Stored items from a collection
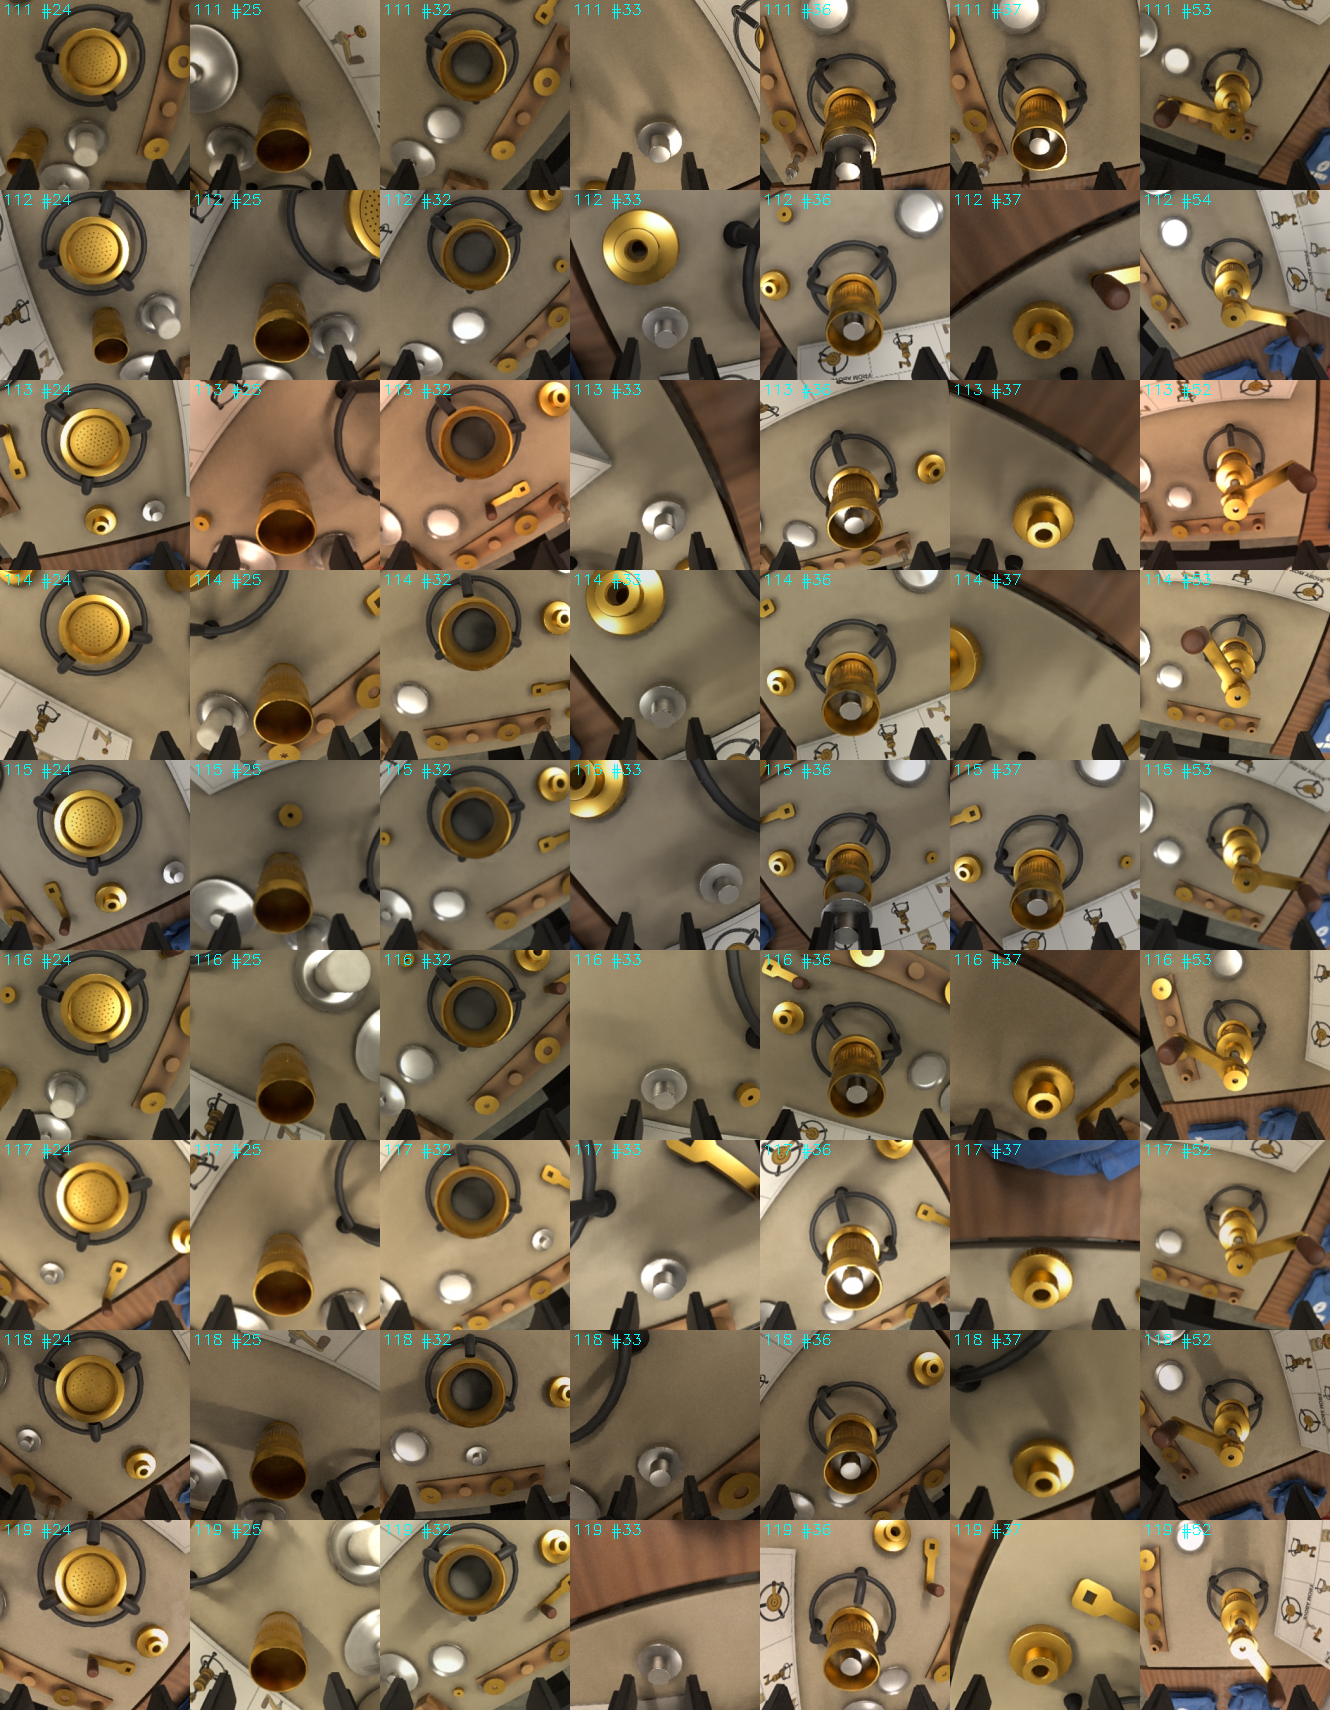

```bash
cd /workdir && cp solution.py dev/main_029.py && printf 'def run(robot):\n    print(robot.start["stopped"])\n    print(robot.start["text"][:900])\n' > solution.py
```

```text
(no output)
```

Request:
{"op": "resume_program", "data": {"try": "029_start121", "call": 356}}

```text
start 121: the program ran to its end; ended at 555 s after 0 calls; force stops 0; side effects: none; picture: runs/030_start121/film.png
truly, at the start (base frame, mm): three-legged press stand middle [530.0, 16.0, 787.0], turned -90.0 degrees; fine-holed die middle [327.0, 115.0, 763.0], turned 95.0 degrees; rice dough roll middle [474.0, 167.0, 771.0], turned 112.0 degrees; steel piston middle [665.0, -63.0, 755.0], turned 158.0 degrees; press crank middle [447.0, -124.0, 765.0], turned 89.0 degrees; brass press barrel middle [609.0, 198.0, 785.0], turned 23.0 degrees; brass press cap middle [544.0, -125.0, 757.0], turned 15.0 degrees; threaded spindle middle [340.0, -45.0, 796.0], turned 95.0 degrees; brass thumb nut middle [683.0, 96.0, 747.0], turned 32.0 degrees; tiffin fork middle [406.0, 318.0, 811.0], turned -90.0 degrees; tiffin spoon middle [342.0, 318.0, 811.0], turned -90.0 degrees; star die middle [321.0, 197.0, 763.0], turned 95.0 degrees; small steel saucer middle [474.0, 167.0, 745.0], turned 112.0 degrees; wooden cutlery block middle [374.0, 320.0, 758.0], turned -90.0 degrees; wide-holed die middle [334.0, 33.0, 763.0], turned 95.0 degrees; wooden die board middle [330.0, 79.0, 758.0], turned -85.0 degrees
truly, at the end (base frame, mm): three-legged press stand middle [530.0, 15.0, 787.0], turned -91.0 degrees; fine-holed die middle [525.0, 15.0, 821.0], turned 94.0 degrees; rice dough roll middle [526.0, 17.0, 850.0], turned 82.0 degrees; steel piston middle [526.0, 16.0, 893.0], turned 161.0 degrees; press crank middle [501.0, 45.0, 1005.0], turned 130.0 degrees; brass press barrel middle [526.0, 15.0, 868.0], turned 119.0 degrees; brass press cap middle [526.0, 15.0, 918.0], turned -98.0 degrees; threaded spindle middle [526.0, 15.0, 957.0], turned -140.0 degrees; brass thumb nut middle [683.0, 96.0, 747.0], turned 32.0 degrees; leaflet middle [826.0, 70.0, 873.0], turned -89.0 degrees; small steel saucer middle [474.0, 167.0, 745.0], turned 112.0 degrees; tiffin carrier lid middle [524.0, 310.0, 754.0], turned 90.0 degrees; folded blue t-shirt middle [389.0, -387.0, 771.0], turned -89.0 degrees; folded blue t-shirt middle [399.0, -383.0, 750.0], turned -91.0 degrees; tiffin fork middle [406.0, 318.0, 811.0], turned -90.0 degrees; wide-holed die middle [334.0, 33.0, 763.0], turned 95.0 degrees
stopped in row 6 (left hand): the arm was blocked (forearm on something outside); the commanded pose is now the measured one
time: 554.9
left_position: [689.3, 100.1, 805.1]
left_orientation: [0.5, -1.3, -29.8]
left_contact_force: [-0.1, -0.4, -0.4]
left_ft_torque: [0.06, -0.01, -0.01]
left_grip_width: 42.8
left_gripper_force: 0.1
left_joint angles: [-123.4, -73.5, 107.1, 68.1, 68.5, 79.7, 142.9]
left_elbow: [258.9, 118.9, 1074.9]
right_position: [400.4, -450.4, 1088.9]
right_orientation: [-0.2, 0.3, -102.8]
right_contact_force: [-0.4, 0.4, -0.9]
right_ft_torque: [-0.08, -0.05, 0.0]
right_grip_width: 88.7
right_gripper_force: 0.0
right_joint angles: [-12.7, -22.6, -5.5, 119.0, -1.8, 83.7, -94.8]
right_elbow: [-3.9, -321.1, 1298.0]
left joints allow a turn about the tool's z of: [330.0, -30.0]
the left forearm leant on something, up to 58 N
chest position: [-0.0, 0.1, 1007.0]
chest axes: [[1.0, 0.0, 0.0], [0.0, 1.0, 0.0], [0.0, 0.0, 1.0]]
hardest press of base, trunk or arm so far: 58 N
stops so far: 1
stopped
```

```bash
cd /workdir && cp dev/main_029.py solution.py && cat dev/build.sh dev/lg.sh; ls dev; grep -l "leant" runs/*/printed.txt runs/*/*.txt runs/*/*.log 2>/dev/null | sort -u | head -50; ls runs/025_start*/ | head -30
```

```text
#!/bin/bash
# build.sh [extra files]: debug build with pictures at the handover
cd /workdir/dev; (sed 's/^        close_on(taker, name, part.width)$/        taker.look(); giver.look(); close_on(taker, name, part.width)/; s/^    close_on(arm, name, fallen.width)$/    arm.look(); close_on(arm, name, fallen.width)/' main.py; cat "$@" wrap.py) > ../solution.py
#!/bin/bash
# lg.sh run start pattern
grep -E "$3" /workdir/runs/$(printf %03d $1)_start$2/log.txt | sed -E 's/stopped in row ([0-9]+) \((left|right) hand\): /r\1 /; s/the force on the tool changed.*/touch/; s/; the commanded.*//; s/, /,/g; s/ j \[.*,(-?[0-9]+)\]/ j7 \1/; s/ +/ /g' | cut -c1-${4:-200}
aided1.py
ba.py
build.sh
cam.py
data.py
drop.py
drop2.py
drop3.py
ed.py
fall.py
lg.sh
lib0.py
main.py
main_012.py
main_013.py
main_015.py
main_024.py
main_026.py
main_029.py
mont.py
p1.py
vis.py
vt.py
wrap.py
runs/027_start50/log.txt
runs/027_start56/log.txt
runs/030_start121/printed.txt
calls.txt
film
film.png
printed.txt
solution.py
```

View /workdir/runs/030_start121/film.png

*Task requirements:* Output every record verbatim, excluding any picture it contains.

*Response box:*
```bash
cd /workdir && cp solution.py dev/main_029.py && printf 'def run(robot):\n    print(robot.start["stopped"])\n    print(robot.start["text"][:900])\n' > solution.py
```

```text
(no output)
```

Request:
{"op": "resume_program", "data": {"try": "029_start121", "call": 356}}

```text
start 121: the program ran to its end; ended at 555 s after 0 calls; force stops 0; side effects: none; picture: runs/030_start121/film.png
truly, at the start (base frame, mm): three-legged press stand middle [530.0, 16.0, 787.0], turned -90.0 degrees; fine-holed die middle [327.0, 115.0, 763.0], turned 95.0 degrees; rice dough roll middle [474.0, 167.0, 771.0], turned 112.0 degrees; steel piston middle [665.0, -63.0, 755.0], turned 158.0 degrees; press crank middle [447.0, -124.0, 765.0], turned 89.0 degrees; brass press barrel middle [609.0, 198.0, 785.0], turned 23.0 degrees; brass press cap middle [544.0, -125.0, 757.0], turned 15.0 degrees; threaded spindle middle [340.0, -45.0, 796.0], turned 95.0 degrees; brass thumb nut middle [683.0, 96.0, 747.0], turned 32.0 degrees; tiffin fork middle [406.0, 318.0, 811.0], turned -90.0 degrees; tiffin spoon middle [342.0, 318.0, 811.0], turned -90.0 degrees; star die middle [321.0, 197.0, 763.0], turned 95.0 degrees; small steel saucer middle [474.0, 167.0, 745.0], turned 112.0 degrees; wooden cutlery block middle [374.0, 320.0, 758.0], turned -90.0 degrees; wide-holed die middle [334.0, 33.0, 763.0], turned 95.0 degrees; wooden die board middle [330.0, 79.0, 758.0], turned -85.0 degrees
truly, at the end (base frame, mm): three-legged press stand middle [530.0, 15.0, 787.0], turned -91.0 degrees; fine-holed die middle [525.0, 15.0, 821.0], turned 94.0 degrees; rice dough roll middle [526.0, 17.0, 850.0], turned 82.0 degrees; steel piston middle [526.0, 16.0, 893.0], turned 161.0 degrees; press crank middle [501.0, 45.0, 1005.0], turned 130.0 degrees; brass press barrel middle [526.0, 15.0, 868.0], turned 119.0 degrees; brass press cap middle [526.0, 15.0, 918.0], turned -98.0 degrees; threaded spindle middle [526.0, 15.0, 957.0], turned -140.0 degrees; brass thumb nut middle [683.0, 96.0, 747.0], turned 32.0 degrees; leaflet middle [826.0, 70.0, 873.0], turned -89.0 degrees; small steel saucer middle [474.0, 167.0, 745.0], turned 112.0 degrees; tiffin carrier lid middle [524.0, 310.0, 754.0], turned 90.0 degrees; folded blue t-shirt middle [389.0, -387.0, 771.0], turned -89.0 degrees; folded blue t-shirt middle [399.0, -383.0, 750.0], turned -91.0 degrees; tiffin fork middle [406.0, 318.0, 811.0], turned -90.0 degrees; wide-holed die middle [334.0, 33.0, 763.0], turned 95.0 degrees
stopped in row 6 (left hand): the arm was blocked (forearm on something outside); the commanded pose is now the measured one
time: 554.9
left_position: [689.3, 100.1, 805.1]
left_orientation: [0.5, -1.3, -29.8]
left_contact_force: [-0.1, -0.4, -0.4]
left_ft_torque: [0.06, -0.01, -0.01]
left_grip_width: 42.8
left_gripper_force: 0.1
left_joint angles: [-123.4, -73.5, 107.1, 68.1, 68.5, 79.7, 142.9]
left_elbow: [258.9, 118.9, 1074.9]
right_position: [400.4, -450.4, 1088.9]
right_orientation: [-0.2, 0.3, -102.8]
right_contact_force: [-0.4, 0.4, -0.9]
right_ft_torque: [-0.08, -0.05, 0.0]
right_grip_width: 88.7
right_gripper_force: 0.0
right_joint angles: [-12.7, -22.6, -5.5, 119.0, -1.8, 83.7, -94.8]
right_elbow: [-3.9, -321.1, 1298.0]
left joints allow a turn about the tool's z of: [330.0, -30.0]
the left forearm leant on something, up to 58 N
chest position: [-0.0, 0.1, 1007.0]
chest axes: [[1.0, 0.0, 0.0], [0.0, 1.0, 0.0], [0.0, 0.0, 1.0]]
hardest press of base, trunk or arm so far: 58 N
stops so far: 1
stopped
```

```bash
cd /workdir && cp dev/main_029.py solution.py && cat dev/build.sh dev/lg.sh; ls dev; grep -l "leant" runs/*/printed.txt runs/*/*.txt runs/*/*.log 2>/dev/null | sort -u | head -50; ls runs/025_start*/ | head -30
```

```text
#!/bin/bash
# build.sh [extra files]: debug build with pictures at the handover
cd /workdir/dev; (sed 's/^        close_on(taker, name, part.width)$/        taker.look(); giver.look(); close_on(taker, name, part.width)/; s/^    close_on(arm, name, fallen.width)$/    arm.look(); close_on(arm, name, fallen.width)/' main.py; cat "$@" wrap.py) > ../solution.py
#!/bin/bash
# lg.sh run start pattern
grep -E "$3" /workdir/runs/$(printf %03d $1)_start$2/log.txt | sed -E 's/stopped in row ([0-9]+) \((left|right) hand\): /r\1 /; s/the force on the tool changed.*/touch/; s/; the commanded.*//; s/, /,/g; s/ j \[.*,(-?[0-9]+)\]/ j7 \1/; s/ +/ /g' | cut -c1-${4:-200}
aided1.py
ba.py
build.sh
cam.py
data.py
drop.py
drop2.py
drop3.py
ed.py
fall.py
lg.sh
lib0.py
main.py
main_012.py
main_013.py
main_015.py
main_024.py
main_026.py
main_029.py
mont.py
p1.py
vis.py
vt.py
wrap.py
runs/027_start50/log.txt
runs/027_start56/log.txt
runs/030_start121/printed.txt
calls.txt
film
film.png
printed.txt
solution.py
```

View /workdir/runs/030_start121/film.png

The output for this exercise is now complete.